Dabo went on explaining how it is to wake up in the working class of Summit County. Only the details vary; all sorts of people came a long way to earn treadmill wages here and get tucked away in the trailer-park ghettos or low-income apartments or behind some pretty mountain, where their problems are mostly invisible to the skiers and vacation-homesteaders.
Item from the Rocky Mountain News: "An Eastern family recently paid $5.6 million for a vacation house at the base of Vail Mountain. They plan to demolish it and replace it with another ski-in, ski-out trophy home."
Simultaneously, the Associated Press reports that 39 of Vail's 48 cops and firefighters can't afford to live in the town. At any given moment during ski season in the two counties, 2,000-3,000 jobs stand vacant because there aren't enough workers willing to accept the terms. It's the opposite of unemployment: The counties are 6 percent to 9 percent unstaffed.
The irony defines ski country around the West now. But here it seems especially sharp. Geraldine Portillo, from a poor family in southern Colorado, says she first got hired to clean rooms in ski country when she was 12 years old. Now 31, and attached to one cigarette after another, supporting herself cleaning rooms at the Club Med of the Copper Mountain ski resort, she says, "I never really had any childhood."
Also bitter is Patti Stoddard, 34, who, after four years working by the hour around here, gave up a shack-like trailer where everything was broken and began the ski season living in a tent in the national forest with her three children, including 7-month-old Gabriel. "Nobody gave a damn," she says.
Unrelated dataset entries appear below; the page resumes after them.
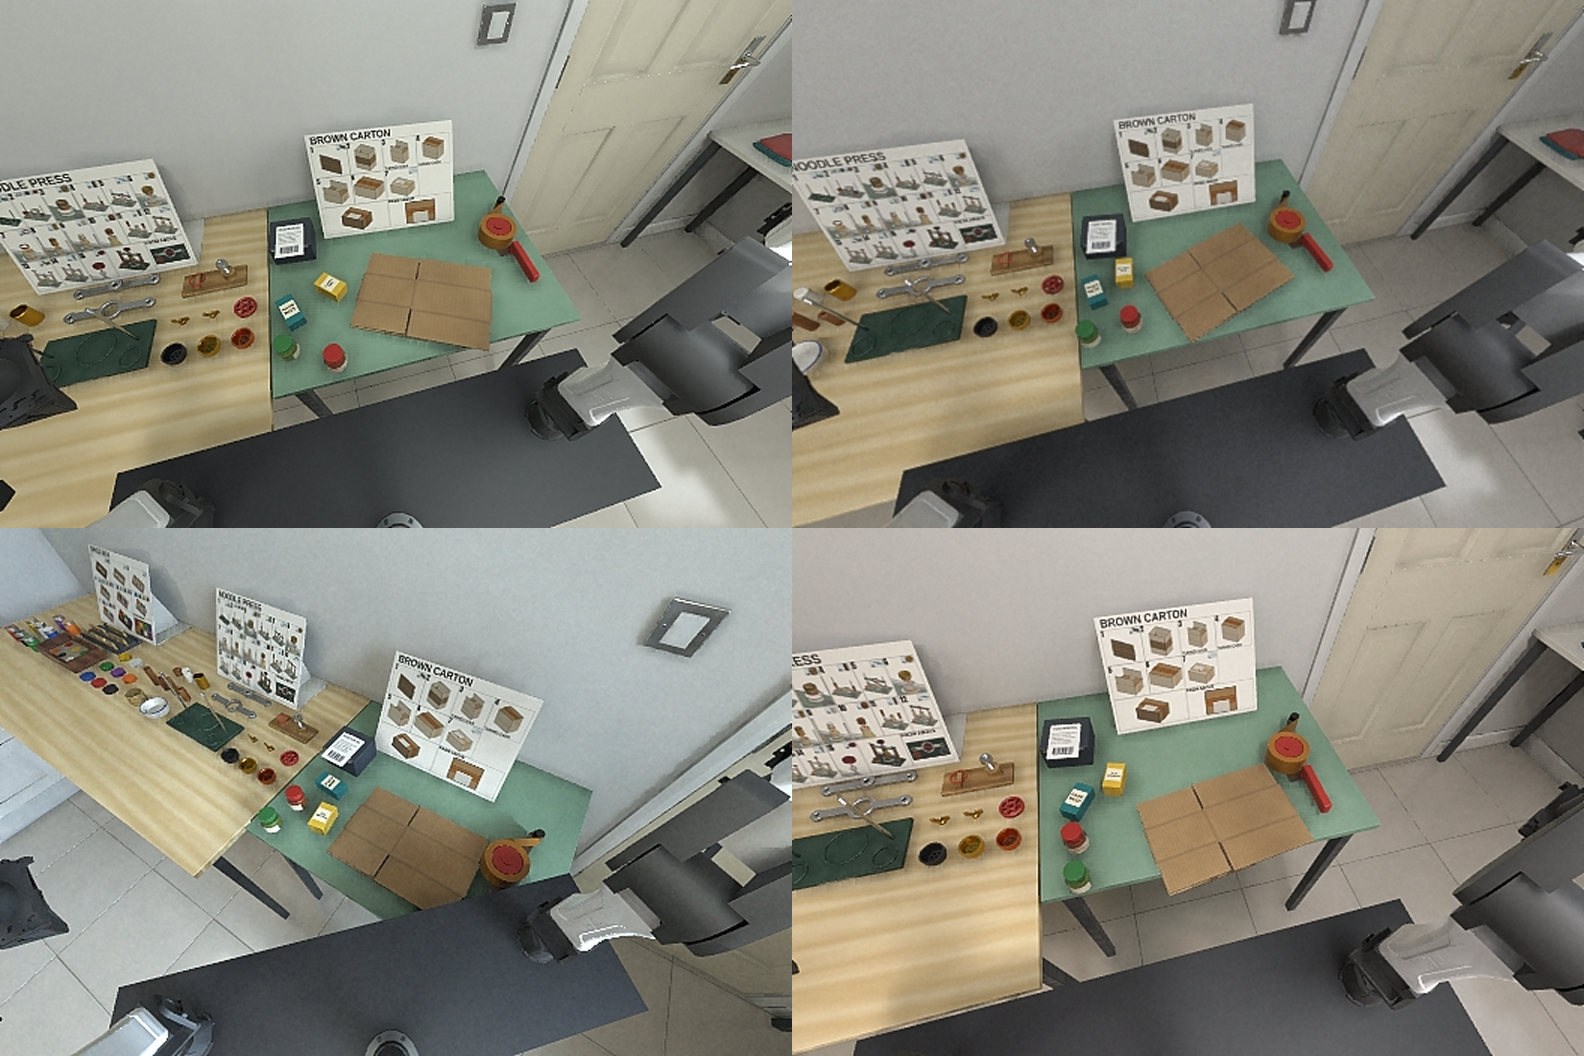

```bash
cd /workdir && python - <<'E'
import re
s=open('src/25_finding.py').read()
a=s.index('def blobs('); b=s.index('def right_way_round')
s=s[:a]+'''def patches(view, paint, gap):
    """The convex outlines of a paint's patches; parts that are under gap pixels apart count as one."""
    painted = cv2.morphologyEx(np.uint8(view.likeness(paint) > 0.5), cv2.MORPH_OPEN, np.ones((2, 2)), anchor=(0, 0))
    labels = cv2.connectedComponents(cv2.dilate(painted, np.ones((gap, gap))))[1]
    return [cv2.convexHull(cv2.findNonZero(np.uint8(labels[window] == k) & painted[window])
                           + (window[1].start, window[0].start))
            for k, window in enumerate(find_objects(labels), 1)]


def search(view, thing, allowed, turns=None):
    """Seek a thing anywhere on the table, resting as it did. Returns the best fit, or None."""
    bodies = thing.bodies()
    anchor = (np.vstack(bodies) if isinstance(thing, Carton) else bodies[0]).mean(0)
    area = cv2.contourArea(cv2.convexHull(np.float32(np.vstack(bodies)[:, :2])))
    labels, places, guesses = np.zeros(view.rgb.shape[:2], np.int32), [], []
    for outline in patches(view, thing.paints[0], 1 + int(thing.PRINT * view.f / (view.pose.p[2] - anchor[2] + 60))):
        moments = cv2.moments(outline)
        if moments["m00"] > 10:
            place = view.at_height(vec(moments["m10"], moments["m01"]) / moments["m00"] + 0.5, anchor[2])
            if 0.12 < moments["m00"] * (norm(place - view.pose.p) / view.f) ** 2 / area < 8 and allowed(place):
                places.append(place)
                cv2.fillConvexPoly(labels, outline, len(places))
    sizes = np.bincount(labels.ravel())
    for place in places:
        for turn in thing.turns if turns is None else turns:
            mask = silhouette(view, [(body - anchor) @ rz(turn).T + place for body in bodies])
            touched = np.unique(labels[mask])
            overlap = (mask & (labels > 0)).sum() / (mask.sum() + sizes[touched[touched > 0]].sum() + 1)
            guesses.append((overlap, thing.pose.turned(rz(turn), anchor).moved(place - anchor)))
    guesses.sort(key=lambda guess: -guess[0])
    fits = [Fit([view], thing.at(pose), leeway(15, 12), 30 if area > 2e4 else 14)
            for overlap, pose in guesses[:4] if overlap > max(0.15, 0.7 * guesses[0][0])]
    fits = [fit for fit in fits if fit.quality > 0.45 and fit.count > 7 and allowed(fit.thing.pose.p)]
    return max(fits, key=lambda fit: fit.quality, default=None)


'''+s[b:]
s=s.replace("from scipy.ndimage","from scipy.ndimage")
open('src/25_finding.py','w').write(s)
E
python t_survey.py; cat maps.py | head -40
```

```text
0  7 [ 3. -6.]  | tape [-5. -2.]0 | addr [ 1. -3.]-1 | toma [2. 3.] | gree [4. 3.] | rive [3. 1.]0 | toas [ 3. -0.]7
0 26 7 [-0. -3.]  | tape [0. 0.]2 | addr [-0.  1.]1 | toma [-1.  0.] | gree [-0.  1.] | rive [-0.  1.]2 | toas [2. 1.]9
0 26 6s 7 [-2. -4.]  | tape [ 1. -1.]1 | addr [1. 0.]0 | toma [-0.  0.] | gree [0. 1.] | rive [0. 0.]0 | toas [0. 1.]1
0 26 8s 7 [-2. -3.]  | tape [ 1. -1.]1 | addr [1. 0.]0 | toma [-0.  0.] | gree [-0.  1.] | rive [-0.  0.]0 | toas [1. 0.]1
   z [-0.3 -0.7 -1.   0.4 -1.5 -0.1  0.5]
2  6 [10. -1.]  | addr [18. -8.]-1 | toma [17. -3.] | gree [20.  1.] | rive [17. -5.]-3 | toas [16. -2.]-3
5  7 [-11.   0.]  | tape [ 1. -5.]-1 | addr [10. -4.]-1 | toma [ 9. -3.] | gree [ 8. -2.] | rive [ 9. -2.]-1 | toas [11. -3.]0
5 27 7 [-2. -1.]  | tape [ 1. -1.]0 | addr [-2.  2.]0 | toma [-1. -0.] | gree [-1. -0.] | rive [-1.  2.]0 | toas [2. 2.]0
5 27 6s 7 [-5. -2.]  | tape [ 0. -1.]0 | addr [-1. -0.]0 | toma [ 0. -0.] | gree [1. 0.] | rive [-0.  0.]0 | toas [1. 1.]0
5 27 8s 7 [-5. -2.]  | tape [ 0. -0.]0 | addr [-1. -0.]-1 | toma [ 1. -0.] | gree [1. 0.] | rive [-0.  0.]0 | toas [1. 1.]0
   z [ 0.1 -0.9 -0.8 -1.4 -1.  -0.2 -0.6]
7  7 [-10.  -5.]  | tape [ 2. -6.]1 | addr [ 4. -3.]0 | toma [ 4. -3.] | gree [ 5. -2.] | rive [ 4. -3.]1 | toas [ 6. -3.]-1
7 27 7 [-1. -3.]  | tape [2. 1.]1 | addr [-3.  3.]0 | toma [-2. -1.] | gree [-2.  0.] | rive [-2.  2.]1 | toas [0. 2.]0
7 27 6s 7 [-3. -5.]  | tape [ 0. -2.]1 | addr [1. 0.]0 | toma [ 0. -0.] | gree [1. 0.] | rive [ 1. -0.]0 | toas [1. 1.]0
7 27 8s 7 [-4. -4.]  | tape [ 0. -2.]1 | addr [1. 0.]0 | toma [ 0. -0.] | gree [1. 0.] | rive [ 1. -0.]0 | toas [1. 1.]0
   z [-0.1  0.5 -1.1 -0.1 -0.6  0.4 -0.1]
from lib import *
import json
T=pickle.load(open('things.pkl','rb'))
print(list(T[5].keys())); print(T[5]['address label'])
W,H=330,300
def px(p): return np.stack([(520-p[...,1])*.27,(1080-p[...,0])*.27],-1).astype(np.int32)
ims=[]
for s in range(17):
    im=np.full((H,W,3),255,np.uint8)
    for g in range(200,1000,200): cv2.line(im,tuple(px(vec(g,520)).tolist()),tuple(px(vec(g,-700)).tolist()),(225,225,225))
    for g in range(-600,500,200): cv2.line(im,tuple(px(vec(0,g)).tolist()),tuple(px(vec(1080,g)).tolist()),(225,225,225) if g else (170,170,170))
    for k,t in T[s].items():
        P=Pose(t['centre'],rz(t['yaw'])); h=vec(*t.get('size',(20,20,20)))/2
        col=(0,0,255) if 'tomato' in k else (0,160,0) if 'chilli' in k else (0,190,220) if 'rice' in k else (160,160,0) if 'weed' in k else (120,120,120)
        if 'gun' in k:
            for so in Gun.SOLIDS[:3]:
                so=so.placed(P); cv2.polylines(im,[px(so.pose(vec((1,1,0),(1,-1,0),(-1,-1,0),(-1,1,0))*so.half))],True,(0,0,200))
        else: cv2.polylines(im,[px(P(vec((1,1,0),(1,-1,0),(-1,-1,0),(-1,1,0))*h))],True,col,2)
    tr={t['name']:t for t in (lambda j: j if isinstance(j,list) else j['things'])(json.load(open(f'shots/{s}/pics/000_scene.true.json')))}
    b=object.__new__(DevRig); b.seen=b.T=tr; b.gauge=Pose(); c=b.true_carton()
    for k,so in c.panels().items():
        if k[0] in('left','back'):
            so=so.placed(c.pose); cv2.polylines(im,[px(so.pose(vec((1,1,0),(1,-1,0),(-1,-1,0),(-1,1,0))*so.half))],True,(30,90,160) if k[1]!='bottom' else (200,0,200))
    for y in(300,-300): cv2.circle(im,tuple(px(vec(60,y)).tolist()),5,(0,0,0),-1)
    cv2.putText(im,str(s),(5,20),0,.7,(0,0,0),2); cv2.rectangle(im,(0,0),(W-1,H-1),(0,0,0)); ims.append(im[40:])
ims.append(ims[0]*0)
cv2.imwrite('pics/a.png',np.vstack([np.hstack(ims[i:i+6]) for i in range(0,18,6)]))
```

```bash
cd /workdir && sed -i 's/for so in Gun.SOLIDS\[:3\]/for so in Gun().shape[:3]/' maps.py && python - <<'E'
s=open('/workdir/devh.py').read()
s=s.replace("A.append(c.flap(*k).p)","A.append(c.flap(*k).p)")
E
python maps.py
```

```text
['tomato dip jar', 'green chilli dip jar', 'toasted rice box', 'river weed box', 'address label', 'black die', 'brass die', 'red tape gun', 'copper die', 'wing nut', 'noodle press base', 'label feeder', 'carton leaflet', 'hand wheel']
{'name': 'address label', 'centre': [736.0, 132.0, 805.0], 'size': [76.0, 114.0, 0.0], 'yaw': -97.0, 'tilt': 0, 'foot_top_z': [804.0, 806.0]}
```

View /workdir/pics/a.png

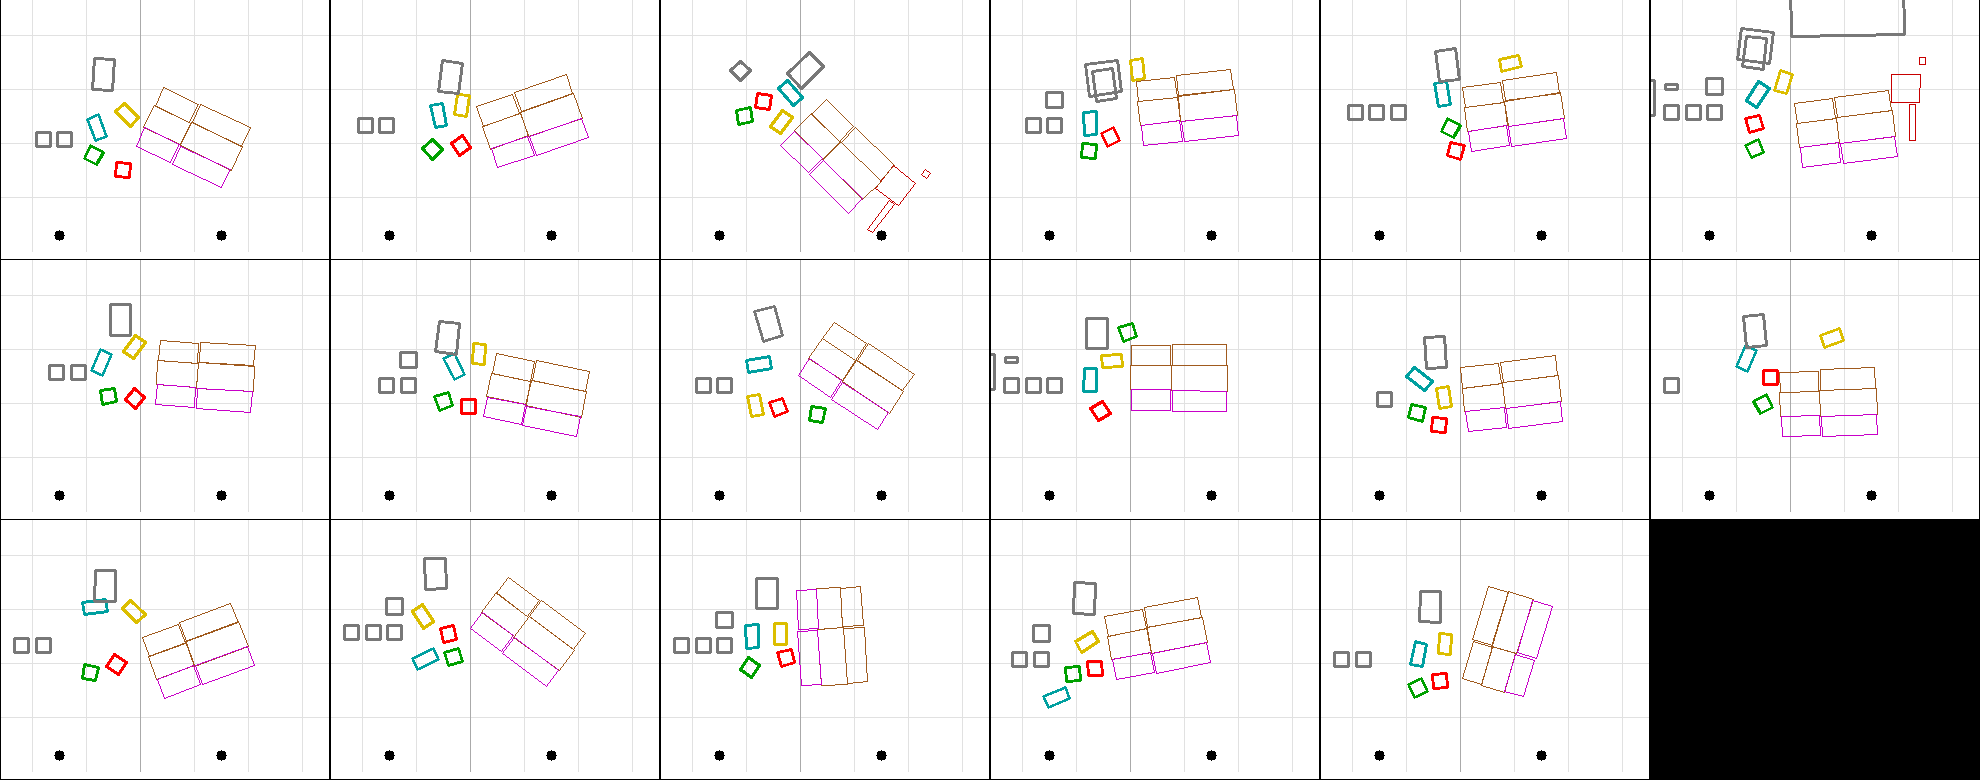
Sister Annette Carrica, of the Ohio-based Sisters of Charity, spent six years on the altiplano of Peru, trying to help the Quechua Indians; now she is on a mission in ski country, trying to foster a sense of community in immigrants from Latin America. "Here," she says, "it's a lot harder to do things."
The story could be cast through the eyes of recent arrival Salvador Sebastian, who came from Mexico because he heard of opportunity here. Now that he's working here, Salvador sees that his situation is el mismo, about the same as in Mexico.
But it is the Africans who most clearly represent how ski country is beginning to resemble the Third World. There are at least 20 Africans who've been imported to Summit County jobs through the same pipeline. I saw that many in low-income apartments, where they were living with almost no furniture, sitting on the floor to have dinner, sleeping on the floor at least two to a bedroom. One African said maybe there are 40 here.
They come from hot countries in West Africa - Mali, Senegal, Cameroon, Mauritania and Ghana - and they speak their original tribal languages, plus a fair amount of French, the language of the old colonizers. For the most part they lack English and they entirely lack Spanish - the emerging language of ski-country workers. So the Africans seem doubly isolated here.